Along the continuum, the To Do cultures that think more linearly, and in the abstract, such as America and Germany, would be placed far to the left of the vertical line. The people of these countries are typically very punctual, ambitious, independent-minded and goal-oriented. The cultures of say, Greece and Kenya, on the other hand, would fall somewhere to the right of the continuum, and are more To Be. In these nations, there's greater interdependence between people, a higher degree of a collectivist spirit, and more frequently, ascribed status.iii

To Do and To Be cultures with less extreme To Do and To Be attributes, like Greece and Kenya, fall closest to the middle point. There's likely a melding of both cultural types toward the center of the continuum.

But within each nation's culture, too, there are subcultures that may, regardless of the nation's overall cultural imprint, fit anywhere to the right or left of the continuum, or on the middle point.

For example, an urbane youth in America is more likely to be To Do-oriented, while an elderly American living in the countryside could easily be considered To Be, based on lifestyles and local traditions. Generally, urban cultures present To Do type personalities, and rural settings, To Be folks.iv Still, as an exception to that rule, you can also find a construction worker, carpenter, fireman, caregiver or nurse, living in the city, who values and takes on many To Be attributes, and an attorney, writer or intellectual, living in the countryside, who's more of an abstract thinker and utilizes today's digital technologies to communicate with people who are less remote than him or herself.

It's worth noting that for decades modern American and To Do attributes have been adopted by nations looking to develop into advanced countries - so much so that it can now be viewed as a struggle to uphold the ancient wisdom of the past, of all nations and peoples, in light of the pressures of modernization. This book takes part, not exclusively, but assuredly, in the discussion related to ancient wisdom where and when it merges with modern, to produce holistic solutions.

It's a topic which can be addressed, too, using the Cultural Continuum of To Do and To Be cultures.

In the end, Weaver's continuum is a simple means for differentiating between varying ways of doing and being, thinking and feeling, attributable to culture. It can be helpful for understanding what makes diverse cultures, and the people partially defined by them, tick.

Where the two distinct cultural types, To Do and To Be, find the most convergence, toward the middle point of the continuum, may be where we're increasingly headed in the 21st century, and so the logic in coming to know each type, as well as their potential for convergence.

Culture, in any case, serves to help us define why we think, feel and act the way we do, and as a result, can help us come to terms with what we know to be true, so that we are better able to become whole.

People can find where they fit along the cultural continuum, and from this vantage point, hone the place where they and their country are at, and potentially, in time, where they will move to.

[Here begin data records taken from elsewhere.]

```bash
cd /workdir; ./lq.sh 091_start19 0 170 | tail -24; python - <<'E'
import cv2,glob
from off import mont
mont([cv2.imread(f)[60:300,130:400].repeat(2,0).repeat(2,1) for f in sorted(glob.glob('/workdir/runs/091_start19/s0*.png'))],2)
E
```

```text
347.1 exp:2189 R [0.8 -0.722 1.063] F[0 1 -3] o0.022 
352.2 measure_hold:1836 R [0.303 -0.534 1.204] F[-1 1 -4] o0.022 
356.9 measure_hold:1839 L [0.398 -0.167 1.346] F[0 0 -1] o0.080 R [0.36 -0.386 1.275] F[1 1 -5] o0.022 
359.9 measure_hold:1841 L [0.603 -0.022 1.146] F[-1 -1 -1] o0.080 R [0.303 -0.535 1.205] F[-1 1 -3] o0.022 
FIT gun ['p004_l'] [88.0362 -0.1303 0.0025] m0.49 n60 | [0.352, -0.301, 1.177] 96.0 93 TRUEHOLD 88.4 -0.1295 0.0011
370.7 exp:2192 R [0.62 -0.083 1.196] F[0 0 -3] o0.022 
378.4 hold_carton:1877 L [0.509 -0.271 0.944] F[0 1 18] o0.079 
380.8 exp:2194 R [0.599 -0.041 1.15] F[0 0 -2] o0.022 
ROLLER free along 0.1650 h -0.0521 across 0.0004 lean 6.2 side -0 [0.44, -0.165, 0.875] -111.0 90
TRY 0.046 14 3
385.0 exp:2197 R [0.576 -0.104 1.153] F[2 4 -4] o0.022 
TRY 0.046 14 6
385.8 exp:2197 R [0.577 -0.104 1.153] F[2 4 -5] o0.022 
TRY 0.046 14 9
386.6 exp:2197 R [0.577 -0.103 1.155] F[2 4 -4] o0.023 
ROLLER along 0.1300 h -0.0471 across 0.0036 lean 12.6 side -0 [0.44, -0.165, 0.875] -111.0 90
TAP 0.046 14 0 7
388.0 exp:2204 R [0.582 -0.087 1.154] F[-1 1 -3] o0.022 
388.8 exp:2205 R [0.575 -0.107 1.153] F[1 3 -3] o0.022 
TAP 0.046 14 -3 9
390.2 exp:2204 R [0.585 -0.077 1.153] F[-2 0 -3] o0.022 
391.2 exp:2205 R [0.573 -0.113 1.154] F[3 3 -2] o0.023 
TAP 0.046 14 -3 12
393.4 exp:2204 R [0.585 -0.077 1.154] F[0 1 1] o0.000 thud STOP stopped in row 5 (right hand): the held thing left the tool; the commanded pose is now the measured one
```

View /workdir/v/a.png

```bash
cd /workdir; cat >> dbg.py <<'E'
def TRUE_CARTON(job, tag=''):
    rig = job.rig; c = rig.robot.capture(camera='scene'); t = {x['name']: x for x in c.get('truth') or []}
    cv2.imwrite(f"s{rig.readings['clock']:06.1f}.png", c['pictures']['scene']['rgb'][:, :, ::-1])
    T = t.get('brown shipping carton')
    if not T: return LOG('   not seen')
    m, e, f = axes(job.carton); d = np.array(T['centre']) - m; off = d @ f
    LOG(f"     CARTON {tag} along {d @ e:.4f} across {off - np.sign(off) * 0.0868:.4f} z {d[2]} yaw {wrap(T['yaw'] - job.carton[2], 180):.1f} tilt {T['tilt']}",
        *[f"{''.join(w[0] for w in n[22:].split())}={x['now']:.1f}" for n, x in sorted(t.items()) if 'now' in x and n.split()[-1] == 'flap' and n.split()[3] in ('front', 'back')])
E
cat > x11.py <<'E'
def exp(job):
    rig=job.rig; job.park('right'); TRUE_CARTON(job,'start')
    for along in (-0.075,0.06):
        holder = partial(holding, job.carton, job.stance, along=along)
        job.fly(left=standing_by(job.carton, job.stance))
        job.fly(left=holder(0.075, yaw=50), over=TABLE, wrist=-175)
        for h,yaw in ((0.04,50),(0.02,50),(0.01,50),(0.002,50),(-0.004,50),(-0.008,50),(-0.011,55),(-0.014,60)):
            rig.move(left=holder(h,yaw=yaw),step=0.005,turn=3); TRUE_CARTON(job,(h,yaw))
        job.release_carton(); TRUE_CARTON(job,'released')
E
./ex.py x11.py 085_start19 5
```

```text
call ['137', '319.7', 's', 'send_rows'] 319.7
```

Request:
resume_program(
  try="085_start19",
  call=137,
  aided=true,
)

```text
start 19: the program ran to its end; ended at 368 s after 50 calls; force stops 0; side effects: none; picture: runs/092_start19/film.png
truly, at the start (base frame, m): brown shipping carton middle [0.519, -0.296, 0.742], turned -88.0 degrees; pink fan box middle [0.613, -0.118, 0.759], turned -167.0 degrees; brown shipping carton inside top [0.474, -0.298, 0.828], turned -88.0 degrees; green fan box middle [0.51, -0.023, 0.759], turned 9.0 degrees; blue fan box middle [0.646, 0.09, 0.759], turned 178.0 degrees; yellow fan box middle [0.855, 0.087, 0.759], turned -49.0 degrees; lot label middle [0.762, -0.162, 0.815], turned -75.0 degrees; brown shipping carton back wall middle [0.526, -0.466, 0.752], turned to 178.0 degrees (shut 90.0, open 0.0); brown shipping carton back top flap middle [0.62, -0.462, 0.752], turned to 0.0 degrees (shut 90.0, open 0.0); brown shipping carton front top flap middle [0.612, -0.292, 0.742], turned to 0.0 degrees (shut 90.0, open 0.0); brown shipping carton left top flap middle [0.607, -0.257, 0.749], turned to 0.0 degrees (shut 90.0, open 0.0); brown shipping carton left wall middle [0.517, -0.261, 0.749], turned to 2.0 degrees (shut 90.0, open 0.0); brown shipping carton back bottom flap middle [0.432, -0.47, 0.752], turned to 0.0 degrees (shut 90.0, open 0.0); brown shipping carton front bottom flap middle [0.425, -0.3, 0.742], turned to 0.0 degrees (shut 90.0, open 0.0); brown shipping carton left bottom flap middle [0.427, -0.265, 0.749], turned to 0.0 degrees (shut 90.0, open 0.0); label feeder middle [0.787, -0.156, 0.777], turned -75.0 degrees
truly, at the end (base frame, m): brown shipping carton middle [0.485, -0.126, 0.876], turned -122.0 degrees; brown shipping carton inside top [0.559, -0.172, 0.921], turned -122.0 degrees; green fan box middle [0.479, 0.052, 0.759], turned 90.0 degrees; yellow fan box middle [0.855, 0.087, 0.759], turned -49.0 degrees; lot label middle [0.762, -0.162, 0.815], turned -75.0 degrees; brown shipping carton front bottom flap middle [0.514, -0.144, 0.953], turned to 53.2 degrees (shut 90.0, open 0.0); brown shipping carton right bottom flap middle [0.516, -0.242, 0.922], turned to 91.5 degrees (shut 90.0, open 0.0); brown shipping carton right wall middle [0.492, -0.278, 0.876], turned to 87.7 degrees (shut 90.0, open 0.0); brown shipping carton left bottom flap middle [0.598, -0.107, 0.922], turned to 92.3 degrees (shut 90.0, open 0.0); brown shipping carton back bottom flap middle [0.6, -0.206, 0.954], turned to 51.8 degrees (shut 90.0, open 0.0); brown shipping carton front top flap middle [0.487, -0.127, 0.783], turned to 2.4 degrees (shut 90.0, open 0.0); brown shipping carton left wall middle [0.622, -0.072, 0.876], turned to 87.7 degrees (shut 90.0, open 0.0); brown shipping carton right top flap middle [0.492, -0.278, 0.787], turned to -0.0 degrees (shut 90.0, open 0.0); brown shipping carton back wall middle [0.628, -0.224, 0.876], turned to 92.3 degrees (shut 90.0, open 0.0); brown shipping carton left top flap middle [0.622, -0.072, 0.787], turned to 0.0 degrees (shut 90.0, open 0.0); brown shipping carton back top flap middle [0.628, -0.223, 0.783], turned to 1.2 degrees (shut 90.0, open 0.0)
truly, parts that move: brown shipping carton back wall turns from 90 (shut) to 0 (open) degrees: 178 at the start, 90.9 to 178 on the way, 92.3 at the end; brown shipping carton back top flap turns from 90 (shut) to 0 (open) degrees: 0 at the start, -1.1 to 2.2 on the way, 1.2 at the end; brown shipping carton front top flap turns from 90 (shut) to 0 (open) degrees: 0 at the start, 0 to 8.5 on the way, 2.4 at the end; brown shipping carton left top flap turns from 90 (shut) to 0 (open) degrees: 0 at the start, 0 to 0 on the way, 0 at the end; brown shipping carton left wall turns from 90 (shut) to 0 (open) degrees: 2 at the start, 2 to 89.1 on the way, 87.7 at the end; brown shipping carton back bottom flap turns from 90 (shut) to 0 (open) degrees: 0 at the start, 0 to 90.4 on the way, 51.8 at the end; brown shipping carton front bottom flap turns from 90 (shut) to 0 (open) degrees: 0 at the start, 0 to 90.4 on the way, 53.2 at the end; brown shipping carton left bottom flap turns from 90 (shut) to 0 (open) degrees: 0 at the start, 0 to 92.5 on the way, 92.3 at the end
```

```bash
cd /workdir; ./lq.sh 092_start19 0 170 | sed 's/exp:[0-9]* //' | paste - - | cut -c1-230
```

From Chapter Three, "Holism and Current Affairs"

With certain technical advances on Smuts' holism, systems theory and cybernetics went a long way to advance holism in select circles.

Systems Theory takes nature's consistently co-dependent or synergistic actions and ideally traces them, systematically, in accordance with the definition of holism, “the whole is greater than the sum of its parts.” Using complex mapping of inputs that mimick naturally-occurring feedback loops, systems theory attempts to cover the ins and outs of culture and the human persona, both, and the ins and outs of interactions that take place in nature, or nature's cycles, too. Systems Theory was intended to not miss out on the physical, emotional or spiritual realities, and the interactions that take place between what a culture labels and categorizes as specializations. If Systems Theory is used smartly, it can enlighten what we know to be true about Self, our planet and the Universe, as everything to be understood by it should be perceived according to its whole, with the caveat that by way of mapping inputs and outputs alone, without the full use of the senses merged with the work of systems theory, the work itself may still miss out on the sum being greater than its parts, the completeness of the emotional, physical and spiritual realms.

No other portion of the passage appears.